At Lighthouse Recovery Institute, we believe in comprehensive treatment programs that integrate the entire family. While recovering addicts go through either partial hospitalization or outpatient programs, we also encourage family therapy. Avoid enabling your son’s destructive behavior in the impact letter. While it’s natural to want to protect and support your son, enabling behavior only serves to perpetuate the cycle of addiction. Instead, set clear boundaries and consequences for destructive behavior, and encourage your son to take responsibility for his actions and seek help to address them.
How to Say a Goodbye Letter to Addiction?
- It also shows that you’re serious about overcoming addiction.
- Perhaps, the most painful memories were watching my son’s addiction become his reality.
- Your drug addicted self knows that there are people who are going to make you feel like you aren’t worth anything.
- If you ever thought it might be hard quitting drugs, my dear, you should try walking away from your child!

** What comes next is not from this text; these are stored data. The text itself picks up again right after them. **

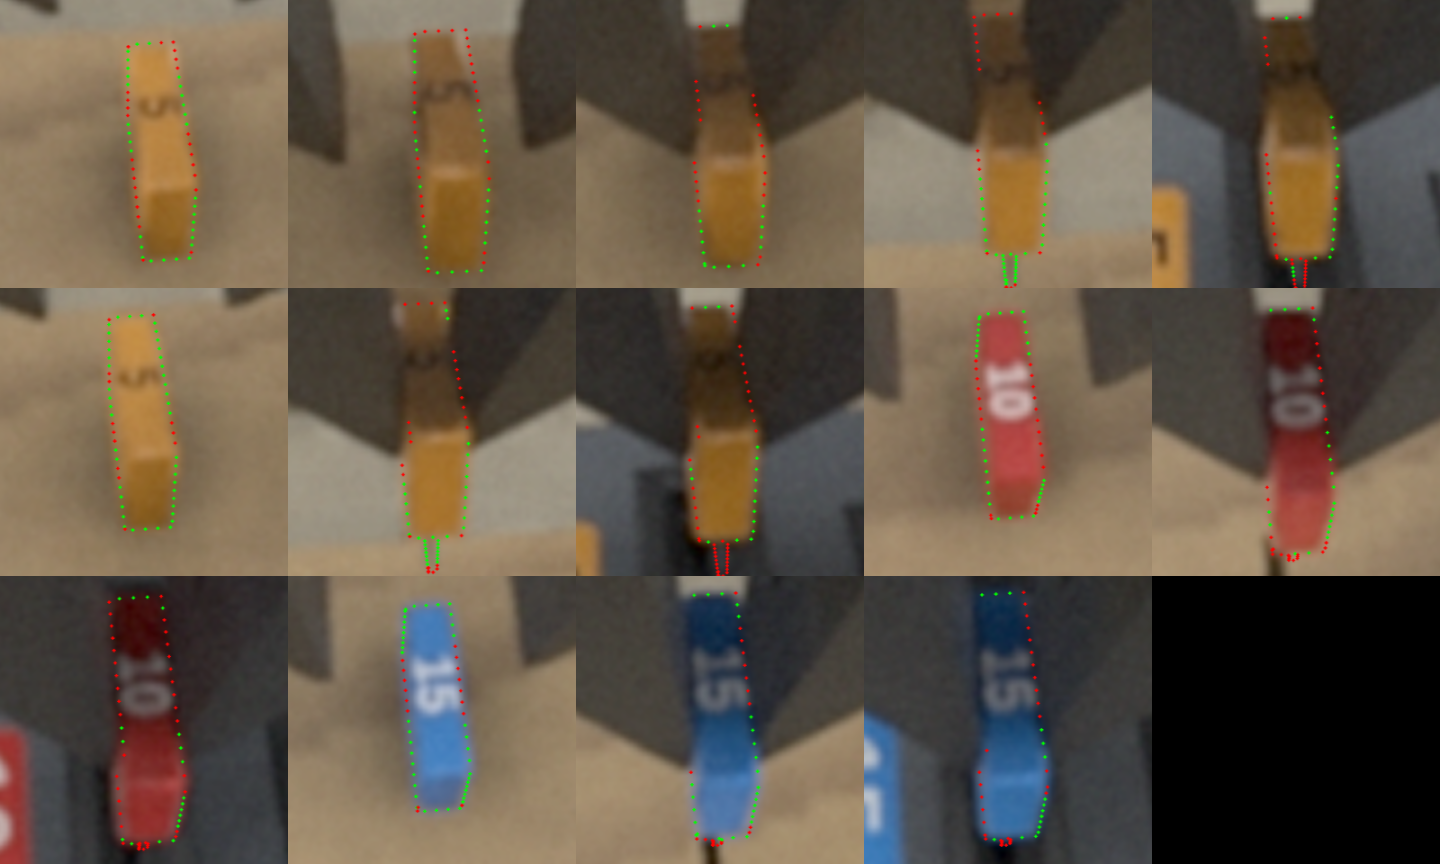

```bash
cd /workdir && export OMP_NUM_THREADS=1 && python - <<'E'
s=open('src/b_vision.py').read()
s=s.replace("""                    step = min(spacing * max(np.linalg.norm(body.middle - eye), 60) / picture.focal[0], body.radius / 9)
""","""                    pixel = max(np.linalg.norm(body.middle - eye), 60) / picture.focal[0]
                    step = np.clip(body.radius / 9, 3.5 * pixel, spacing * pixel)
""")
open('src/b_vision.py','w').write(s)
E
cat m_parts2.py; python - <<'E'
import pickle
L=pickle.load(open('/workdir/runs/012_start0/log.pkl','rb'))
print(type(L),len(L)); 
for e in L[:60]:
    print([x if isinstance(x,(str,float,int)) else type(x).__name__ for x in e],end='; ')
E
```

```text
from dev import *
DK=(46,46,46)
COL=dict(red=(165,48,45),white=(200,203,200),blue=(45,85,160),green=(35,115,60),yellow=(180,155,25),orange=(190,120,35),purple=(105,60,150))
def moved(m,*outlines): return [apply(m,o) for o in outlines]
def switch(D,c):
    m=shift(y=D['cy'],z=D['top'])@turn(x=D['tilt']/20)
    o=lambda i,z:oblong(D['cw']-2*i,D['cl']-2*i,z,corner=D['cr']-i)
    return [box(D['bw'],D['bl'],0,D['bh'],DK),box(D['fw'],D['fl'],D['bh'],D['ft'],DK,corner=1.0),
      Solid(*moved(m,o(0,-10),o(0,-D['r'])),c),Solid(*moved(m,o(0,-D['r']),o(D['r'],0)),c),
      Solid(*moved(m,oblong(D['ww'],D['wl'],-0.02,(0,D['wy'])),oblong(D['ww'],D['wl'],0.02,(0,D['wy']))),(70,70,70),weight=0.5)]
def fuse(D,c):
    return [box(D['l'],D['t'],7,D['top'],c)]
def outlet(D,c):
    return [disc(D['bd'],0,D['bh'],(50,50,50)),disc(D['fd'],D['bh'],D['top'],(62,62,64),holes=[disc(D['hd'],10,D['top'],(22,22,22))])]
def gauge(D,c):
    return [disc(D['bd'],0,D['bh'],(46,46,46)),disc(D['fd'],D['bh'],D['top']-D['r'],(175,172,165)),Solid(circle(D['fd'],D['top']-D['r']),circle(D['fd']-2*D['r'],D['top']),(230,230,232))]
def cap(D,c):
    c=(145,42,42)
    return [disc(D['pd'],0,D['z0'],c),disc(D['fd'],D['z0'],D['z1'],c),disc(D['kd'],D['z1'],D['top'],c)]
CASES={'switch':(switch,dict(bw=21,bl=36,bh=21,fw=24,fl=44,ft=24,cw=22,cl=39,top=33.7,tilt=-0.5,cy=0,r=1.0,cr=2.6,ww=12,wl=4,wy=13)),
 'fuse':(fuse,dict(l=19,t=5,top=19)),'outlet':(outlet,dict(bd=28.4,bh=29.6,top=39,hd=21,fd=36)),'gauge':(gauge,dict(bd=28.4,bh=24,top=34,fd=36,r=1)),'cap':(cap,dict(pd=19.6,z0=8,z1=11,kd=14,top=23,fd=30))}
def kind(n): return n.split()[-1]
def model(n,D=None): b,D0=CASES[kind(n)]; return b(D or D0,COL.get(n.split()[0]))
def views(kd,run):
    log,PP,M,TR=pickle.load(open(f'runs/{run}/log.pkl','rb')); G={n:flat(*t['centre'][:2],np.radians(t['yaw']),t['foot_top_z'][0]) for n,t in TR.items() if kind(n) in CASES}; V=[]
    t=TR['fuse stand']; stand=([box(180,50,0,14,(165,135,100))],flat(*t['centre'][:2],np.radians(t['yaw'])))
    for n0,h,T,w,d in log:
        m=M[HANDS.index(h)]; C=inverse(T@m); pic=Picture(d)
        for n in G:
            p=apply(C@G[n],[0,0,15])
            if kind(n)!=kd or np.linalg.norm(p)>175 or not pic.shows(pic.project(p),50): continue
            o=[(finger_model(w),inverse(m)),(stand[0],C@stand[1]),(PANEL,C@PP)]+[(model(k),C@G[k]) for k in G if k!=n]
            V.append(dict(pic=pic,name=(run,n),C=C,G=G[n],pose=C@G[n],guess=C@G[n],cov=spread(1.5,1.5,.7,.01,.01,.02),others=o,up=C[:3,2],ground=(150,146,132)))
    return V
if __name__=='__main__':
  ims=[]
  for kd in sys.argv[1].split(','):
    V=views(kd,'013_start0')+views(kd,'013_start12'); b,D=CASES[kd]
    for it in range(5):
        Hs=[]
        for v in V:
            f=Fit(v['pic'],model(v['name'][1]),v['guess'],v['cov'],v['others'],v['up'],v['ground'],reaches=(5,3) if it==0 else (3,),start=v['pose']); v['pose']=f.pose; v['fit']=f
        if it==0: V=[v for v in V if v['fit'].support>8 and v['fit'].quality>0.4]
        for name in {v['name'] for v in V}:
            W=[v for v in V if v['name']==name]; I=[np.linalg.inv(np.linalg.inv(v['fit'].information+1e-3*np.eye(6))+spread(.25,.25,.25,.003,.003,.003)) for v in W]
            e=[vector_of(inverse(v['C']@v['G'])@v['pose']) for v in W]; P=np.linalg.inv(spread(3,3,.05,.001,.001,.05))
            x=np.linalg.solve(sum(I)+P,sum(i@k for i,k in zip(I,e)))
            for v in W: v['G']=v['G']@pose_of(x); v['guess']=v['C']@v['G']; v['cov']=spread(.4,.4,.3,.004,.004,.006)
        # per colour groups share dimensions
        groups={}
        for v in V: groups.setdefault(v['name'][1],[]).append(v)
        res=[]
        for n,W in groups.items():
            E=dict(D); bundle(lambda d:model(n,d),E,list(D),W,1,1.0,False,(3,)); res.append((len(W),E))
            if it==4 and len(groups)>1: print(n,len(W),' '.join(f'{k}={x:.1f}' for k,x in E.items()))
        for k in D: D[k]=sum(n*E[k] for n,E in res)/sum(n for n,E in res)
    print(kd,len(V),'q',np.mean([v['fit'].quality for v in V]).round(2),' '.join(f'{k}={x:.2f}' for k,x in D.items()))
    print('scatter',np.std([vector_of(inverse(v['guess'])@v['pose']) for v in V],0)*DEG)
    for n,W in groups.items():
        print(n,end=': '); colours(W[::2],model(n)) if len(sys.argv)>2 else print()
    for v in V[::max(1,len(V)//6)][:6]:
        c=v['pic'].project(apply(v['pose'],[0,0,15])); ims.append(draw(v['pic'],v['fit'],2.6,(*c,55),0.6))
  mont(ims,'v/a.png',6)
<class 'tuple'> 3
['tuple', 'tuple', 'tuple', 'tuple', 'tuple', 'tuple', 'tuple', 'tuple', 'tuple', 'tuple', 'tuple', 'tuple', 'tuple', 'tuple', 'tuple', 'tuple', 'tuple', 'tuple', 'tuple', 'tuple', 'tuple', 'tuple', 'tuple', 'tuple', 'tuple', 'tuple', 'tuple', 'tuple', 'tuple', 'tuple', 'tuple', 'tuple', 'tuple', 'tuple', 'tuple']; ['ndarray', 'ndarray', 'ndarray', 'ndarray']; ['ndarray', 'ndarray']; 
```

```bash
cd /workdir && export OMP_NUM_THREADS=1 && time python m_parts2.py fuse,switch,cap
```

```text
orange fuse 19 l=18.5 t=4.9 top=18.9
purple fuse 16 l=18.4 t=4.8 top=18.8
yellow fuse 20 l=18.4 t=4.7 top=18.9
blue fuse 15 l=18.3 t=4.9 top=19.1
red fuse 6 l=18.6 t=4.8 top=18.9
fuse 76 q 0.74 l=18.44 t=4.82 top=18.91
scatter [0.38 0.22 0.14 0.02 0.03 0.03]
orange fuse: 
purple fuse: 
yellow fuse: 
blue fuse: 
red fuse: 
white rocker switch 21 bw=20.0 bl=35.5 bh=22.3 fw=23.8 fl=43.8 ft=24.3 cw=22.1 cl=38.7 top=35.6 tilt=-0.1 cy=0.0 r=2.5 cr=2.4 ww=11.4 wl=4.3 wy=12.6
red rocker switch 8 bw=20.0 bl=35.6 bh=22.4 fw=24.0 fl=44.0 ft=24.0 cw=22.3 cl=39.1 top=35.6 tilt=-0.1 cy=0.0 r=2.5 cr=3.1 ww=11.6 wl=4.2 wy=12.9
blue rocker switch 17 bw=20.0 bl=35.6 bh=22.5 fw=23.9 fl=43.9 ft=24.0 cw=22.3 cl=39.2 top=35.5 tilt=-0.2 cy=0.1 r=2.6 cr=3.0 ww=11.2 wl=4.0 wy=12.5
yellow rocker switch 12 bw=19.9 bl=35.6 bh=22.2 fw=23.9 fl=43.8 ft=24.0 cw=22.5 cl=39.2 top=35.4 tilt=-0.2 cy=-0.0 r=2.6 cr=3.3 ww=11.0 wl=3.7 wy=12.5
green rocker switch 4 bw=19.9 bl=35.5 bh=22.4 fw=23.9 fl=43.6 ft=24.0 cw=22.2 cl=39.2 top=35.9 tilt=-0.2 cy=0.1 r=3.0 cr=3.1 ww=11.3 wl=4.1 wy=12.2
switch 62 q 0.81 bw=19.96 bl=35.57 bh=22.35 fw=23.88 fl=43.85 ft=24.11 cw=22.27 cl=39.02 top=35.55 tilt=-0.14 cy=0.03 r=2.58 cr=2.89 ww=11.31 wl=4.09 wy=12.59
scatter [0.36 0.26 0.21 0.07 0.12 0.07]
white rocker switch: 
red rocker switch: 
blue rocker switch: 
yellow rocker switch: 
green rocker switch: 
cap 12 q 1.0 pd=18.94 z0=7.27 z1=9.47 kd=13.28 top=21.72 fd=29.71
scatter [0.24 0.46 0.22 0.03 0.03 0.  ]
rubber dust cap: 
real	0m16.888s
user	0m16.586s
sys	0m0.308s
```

- I recall the first time you entered my life.
I wasn’t treated like a drug addict that had made so many poor decisions. I was treated like a human who had a medical condition. It was how I was treated that led me to think that I should pay attention to what they ask me to do.
DOs When Writing an Impact Letter to an Addicted Son
For this reason, I will be dishonest, disrespectful, and desperate in the perpetual attempt to suffocate the absence of self-care that I feel on a daily basis. I will continue on this path until making the decision to give up using and take actionable steps to empower my recovery. Before that happens, I know what to expect from my own habits, and how they can isolate me from those closest to me. We spent immeasurable time trying to find a way to support you. It hurts so bad to remember the countless hours we spent worrying about you.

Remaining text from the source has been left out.